Erotic Review Magazine

Fat and Skinny

by Tati Kalveks / 11th September 2013

Skinnier is always healthier, say none of the doctors

Emma Woolf recently caused a bit of an internet palaver, comparing fat-shaming (society’s blatant hatred of fat people) with skinny-shaming (snide comments made by rude people). I understand her point – criticising a thin person for their weight, whether jokingly or not (“skinny bitch”, “you barely eat ANYTHING!!! God I eat SOOO much”), is an unpleasant way to behave. It’s similarly vile to criticise a fat person for existing in their body. Ms Woolf only seems to have overlooked the whole societally-endorsed-vilification-of-fat-people thing. It’s probably more frustrating to live in a world that presents your body as a w onder worthy of Channel 4’s 9pm freak show slot.

In Western society, thinness is valued, and fatness is not. The skinny-police wring their hands and wail that they’re only worried about peoples’ health. Ah, but they don’t care a bit about the skinny folks who don’t eat their greens (vitamins and minerals are not a ‘sometimes-food’). Nor do they give a hoot about all those borderline alcoholics slowly pickling themselves from the inside out because they like to unwind with a drink at 6pm. The concern-mongering is a sham.

Skinnier is just fundamentally healthier, say none of the doctors. Sure, there’s a general bracket of Good Sizes for Humans, and obesity isn’t great, but underweight isn’t the place to be, either. If you ever get into the skinny club (a club some bodies just aren’t built for and that’s fine), they tell you that ‘real’ women have curves, and wear wrap dresses like the Special K lady. Euphemistic terms like ‘voluptuous’ and ‘curvaceous’ are thrown around. Real women are delicious folds of full fat cream, poured into chocolate pots. Skinny women are puddles of skimmed milk, with cheerios for breasts. It’s like they’re breaking you down to build you up again, except they don’t build you up again.

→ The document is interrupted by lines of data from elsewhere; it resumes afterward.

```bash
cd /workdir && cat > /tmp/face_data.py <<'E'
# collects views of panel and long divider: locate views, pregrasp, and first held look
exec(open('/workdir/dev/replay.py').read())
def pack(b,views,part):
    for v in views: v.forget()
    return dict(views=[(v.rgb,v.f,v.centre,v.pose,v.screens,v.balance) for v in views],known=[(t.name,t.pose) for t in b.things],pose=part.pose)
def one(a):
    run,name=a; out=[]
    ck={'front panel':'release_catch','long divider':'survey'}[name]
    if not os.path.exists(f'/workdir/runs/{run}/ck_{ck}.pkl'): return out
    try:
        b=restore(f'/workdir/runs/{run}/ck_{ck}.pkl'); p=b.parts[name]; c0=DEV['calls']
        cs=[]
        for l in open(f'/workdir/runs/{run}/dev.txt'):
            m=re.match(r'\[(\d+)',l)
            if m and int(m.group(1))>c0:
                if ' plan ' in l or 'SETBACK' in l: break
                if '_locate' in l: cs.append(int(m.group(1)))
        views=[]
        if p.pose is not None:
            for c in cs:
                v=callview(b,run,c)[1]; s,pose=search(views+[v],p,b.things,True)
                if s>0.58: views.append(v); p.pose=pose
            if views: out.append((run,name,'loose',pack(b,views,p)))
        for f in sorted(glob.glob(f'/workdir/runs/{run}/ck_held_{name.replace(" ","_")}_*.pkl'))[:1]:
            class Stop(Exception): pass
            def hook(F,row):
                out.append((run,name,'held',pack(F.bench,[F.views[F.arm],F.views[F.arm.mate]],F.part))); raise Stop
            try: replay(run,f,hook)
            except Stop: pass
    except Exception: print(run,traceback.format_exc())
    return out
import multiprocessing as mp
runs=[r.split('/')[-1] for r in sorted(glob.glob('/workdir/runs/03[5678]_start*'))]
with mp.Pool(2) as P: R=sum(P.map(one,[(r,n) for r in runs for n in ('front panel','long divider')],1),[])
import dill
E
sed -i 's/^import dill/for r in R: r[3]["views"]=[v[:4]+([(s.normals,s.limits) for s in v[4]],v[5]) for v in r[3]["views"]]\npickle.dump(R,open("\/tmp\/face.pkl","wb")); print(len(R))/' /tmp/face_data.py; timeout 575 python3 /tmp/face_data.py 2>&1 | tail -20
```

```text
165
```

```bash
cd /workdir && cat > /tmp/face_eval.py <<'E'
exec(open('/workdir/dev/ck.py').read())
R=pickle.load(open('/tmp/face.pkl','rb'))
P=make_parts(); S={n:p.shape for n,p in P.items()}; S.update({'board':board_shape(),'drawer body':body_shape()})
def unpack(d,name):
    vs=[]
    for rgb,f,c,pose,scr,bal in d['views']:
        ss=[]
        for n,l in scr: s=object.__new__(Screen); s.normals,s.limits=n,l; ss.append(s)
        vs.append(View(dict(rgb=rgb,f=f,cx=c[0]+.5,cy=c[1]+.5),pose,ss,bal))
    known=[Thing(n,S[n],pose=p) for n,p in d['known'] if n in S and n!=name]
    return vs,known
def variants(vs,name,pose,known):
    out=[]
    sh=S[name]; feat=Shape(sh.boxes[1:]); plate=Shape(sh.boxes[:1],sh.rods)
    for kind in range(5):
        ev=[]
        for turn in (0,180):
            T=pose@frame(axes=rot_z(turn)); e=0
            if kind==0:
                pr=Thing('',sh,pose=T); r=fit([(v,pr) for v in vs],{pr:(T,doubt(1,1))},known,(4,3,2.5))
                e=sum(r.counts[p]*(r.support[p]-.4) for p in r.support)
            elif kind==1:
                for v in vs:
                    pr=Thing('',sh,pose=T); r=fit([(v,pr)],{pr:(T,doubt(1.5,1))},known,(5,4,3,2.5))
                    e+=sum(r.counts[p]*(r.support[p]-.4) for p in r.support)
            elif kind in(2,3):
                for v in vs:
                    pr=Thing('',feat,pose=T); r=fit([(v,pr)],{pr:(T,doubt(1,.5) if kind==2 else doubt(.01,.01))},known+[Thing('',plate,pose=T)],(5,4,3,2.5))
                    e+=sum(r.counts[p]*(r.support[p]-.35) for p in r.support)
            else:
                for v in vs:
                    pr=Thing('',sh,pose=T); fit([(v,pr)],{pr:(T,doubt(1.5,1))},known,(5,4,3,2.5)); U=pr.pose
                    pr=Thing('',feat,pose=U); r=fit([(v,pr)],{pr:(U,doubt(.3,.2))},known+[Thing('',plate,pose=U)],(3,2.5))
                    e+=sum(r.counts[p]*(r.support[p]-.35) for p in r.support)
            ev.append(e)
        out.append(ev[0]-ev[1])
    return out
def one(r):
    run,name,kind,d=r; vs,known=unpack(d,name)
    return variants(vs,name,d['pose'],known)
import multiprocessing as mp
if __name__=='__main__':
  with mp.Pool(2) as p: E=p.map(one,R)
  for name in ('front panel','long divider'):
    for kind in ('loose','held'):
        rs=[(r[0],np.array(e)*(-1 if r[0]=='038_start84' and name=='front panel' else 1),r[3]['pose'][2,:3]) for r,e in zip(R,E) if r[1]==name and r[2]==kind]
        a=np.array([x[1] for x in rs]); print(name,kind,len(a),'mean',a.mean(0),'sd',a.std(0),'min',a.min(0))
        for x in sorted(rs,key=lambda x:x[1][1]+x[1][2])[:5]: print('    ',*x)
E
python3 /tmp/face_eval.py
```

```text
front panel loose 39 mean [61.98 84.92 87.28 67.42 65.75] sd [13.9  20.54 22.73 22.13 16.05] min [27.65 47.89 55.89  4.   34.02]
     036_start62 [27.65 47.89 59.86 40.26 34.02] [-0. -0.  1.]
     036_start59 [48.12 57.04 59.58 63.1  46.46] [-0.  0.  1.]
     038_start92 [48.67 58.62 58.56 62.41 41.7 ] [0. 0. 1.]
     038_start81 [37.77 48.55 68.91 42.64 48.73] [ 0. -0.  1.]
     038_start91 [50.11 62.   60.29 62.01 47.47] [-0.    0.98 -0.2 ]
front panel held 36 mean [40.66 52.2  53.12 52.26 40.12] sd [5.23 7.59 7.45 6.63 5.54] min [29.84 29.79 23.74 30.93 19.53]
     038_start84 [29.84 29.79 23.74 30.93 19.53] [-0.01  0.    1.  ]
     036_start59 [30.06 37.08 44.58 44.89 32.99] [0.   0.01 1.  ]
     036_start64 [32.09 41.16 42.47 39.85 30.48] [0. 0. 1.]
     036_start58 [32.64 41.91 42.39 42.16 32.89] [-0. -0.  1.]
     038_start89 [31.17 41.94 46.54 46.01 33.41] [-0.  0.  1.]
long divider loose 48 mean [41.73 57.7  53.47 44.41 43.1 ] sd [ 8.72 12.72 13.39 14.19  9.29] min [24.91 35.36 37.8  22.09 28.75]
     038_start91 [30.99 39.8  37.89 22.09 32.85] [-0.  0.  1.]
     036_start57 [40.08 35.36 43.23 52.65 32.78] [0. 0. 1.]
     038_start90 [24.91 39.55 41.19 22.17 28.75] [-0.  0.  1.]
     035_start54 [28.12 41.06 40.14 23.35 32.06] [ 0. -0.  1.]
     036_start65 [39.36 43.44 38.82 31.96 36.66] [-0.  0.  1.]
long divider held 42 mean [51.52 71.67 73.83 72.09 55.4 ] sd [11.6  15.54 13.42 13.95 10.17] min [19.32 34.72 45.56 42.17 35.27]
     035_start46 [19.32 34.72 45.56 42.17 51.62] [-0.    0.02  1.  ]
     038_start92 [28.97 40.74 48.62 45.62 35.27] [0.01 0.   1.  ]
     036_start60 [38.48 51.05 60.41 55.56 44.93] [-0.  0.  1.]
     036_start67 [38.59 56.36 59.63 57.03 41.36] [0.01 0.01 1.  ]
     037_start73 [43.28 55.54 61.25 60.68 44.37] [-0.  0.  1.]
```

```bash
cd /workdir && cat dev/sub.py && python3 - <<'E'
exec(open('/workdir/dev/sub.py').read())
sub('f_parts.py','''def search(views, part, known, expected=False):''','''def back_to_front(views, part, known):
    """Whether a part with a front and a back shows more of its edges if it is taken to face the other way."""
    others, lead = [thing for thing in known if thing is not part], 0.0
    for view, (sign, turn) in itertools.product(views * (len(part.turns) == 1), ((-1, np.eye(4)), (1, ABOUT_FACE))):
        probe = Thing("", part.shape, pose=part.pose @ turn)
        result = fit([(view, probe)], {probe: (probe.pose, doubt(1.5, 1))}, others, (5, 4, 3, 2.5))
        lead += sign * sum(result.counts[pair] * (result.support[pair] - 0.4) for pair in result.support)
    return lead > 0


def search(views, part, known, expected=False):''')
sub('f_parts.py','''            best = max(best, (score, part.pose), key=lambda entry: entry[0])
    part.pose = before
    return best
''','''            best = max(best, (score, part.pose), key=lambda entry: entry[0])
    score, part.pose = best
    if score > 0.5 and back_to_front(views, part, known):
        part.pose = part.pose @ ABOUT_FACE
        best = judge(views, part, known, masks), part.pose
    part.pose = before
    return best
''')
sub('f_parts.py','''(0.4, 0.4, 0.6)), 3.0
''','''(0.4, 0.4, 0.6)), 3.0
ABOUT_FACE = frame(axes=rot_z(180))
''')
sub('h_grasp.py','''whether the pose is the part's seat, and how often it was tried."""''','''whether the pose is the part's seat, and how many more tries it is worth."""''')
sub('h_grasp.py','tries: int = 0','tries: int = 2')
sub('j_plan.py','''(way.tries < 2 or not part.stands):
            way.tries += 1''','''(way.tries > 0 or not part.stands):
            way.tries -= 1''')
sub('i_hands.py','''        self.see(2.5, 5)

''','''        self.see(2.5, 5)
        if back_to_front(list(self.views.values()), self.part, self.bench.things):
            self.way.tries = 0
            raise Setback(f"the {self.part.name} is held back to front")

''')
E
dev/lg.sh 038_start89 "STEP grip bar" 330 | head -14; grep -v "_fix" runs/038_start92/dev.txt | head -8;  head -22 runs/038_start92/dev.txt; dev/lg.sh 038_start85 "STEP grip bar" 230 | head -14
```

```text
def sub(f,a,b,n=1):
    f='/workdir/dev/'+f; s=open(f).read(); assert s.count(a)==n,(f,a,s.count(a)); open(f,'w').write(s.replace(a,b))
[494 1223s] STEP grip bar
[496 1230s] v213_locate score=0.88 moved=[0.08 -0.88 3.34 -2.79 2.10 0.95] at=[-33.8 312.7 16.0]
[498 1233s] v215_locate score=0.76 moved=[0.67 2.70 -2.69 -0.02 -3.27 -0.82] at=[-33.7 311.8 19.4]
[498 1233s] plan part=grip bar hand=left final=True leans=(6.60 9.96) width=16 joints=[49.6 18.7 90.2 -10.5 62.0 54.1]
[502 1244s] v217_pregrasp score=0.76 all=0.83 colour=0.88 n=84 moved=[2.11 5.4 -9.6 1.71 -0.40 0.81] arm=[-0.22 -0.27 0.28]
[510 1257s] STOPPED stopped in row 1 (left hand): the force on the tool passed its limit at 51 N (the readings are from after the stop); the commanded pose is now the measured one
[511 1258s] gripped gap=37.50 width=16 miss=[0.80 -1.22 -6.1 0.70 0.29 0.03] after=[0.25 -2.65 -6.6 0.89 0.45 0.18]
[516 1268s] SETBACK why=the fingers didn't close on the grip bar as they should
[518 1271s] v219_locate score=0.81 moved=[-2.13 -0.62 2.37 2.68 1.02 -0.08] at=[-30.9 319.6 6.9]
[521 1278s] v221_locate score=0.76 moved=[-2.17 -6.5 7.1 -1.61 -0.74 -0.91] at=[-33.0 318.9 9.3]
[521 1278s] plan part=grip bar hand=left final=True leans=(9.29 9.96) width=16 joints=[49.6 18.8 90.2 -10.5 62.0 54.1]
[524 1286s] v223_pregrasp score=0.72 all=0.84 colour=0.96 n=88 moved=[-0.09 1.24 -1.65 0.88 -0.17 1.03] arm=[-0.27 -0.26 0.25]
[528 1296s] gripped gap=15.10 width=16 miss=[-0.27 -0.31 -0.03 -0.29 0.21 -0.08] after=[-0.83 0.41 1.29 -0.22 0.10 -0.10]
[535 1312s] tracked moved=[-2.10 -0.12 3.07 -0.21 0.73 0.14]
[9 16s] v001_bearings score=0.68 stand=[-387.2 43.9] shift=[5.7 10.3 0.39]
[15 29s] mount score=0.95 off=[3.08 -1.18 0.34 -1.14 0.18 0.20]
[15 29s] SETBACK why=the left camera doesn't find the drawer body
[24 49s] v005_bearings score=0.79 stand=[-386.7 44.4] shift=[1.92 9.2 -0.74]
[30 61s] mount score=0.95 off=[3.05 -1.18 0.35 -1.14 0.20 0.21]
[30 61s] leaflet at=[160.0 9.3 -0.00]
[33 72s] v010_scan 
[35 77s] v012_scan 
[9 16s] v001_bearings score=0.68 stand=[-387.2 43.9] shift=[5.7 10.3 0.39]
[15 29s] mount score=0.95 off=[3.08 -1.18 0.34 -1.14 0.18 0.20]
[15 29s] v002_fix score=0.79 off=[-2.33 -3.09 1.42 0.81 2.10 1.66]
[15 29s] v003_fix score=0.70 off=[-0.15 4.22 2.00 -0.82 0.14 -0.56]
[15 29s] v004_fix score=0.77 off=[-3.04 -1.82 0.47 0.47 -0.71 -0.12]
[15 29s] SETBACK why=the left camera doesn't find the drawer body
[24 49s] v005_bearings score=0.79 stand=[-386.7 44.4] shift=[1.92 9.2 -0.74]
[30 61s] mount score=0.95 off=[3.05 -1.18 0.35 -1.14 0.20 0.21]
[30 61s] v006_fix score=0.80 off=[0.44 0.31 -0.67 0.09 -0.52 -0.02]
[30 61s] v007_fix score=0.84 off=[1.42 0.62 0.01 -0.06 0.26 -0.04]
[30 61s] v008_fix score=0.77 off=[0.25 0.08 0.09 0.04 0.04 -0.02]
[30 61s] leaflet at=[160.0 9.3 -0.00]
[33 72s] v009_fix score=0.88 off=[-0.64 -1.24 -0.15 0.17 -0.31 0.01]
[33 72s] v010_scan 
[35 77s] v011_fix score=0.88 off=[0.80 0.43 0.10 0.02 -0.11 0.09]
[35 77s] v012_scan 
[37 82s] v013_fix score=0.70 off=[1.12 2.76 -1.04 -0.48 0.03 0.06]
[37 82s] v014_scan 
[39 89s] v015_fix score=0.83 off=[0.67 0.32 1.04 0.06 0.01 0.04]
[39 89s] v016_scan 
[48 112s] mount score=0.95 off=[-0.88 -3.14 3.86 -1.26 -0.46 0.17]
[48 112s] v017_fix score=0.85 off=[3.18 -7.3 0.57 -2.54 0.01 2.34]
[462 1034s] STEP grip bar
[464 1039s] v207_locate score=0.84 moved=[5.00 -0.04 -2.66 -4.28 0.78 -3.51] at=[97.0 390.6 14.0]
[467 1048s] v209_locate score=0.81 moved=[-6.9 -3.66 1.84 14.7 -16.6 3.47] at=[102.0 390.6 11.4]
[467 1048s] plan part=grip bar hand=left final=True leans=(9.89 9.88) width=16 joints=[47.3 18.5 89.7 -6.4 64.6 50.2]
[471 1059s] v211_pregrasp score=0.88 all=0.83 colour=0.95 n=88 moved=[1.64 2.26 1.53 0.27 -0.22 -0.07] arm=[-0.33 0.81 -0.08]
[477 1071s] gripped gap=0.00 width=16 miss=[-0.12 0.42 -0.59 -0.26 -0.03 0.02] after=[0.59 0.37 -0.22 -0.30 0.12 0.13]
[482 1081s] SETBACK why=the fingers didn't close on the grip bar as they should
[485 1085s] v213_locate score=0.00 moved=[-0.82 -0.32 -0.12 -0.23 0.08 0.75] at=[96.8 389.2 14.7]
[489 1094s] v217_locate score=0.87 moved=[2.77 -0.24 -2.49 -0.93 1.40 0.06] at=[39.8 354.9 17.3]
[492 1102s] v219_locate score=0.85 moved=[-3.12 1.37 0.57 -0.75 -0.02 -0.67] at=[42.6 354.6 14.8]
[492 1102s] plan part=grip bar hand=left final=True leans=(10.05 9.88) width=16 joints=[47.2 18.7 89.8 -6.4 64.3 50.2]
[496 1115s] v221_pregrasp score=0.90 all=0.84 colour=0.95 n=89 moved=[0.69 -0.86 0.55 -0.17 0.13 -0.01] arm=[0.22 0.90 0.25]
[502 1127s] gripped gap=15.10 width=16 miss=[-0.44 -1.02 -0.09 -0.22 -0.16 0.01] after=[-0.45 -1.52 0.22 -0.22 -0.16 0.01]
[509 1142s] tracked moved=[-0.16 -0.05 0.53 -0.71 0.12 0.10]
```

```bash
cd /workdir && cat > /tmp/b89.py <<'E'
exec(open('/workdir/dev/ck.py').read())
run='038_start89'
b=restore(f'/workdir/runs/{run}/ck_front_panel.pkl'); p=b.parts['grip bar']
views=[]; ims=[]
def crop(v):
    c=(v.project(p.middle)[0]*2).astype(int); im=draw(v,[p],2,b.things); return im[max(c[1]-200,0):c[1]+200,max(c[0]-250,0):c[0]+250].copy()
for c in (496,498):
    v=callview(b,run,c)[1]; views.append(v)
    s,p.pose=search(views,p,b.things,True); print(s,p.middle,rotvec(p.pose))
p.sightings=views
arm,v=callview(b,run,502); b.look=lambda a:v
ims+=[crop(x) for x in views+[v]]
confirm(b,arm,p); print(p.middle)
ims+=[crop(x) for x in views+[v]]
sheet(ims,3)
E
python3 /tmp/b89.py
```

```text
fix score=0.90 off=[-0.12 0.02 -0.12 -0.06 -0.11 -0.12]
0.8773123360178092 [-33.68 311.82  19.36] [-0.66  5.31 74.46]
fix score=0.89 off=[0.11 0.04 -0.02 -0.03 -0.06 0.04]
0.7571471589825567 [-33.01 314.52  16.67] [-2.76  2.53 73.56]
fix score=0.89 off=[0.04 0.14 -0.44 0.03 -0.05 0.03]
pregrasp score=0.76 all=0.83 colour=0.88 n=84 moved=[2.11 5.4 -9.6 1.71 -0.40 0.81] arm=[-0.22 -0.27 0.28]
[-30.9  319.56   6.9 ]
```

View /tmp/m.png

So, I think ‘they’ want you to be very thin, with large boobs (not too large, slut!) and a nice, pert bum. Slim, but curvaceous, and then you’ll have it made. Who does that bring to mind? Barbie. A small, famous plastic doll who grown women spend an inordinate amount of time writing damning essays about, even though she’s an astronaut with a doctorate and some serious horsey talent. Barbie was made with the It Body, and we slam all her achievements because her body is too stereotypically hot. You see what happens if you live the dream? We can’t win, ladies, and I’m pretty sure weight-preoccupation is a nasty conspiracy to distract us from getting on with things.

Weight is, inexplicably, a standard thing for us to ‘compliment’ one another. Not health. If I compliment someone for looking healthy and strong, I sound like a creep, but if someone calls me a stick insect, god it’s so unfair, I’m expected to play along and laugh and offer some kind of compliment. Internally, I just feel uncomfortable and want to explain that actually I’m really prone to surprise-vomit and fainting, so, yeah, skinny is obviously my main priority.

I love my body. It respires and moves around, and it has got rid of every bout of flu I’ve ever had. But it has its everyday rebellions, and comments about my weight just make me think of which health issues I would trade out in return for a few extra stone.

Even weirder than standard weight comments is the grim consolation prize ‘at least you look good’, offered to people who publicly discuss their ill health (side effect: losing weight). Is looking good really consolation for someone who feels like shit? If you know for certain that it is, comment away! Otherwise… ‘compliments’ aren’t always welcome. I’m pretty sure it feels worse to have strangers/your mum telling you you’re going to die in a puddle of butter, though. Not that, if we were all courteous, decent people, I would even need to speculate about what would make myself or others feel more like crap.

So how do we fix this insane preoccupation with weight? It’s easy to suggest that we ladies just stop comparing ourselves to each other. Silly women, with our woman-jealousy! Only the problem doesn’t start with us. When we have billboards and TV shows and adverts and magazine covers coming at us from absolutely every angle, it’s impossible not to internalise a beauty ideal that simply doesn’t work for most bodies. Hairless. Limber. Neck photoshopped to point in a different direction from the head. Skinny.

There’s not much we can do. My apologies, dear readers, I have mentally taken on the marketing money-spinners and lost. I would wager that one passes judgement on other people’s bodies internally about ten times as often as one does externally. We can only (vaguely) free ourselves from the whole, suffocating standard if we stop outwardly indulging in this crap, because when we say it out loud, we bring everyone in earshot down. Let’s do the very radical thing of not telling people what to do with their bodies anymore.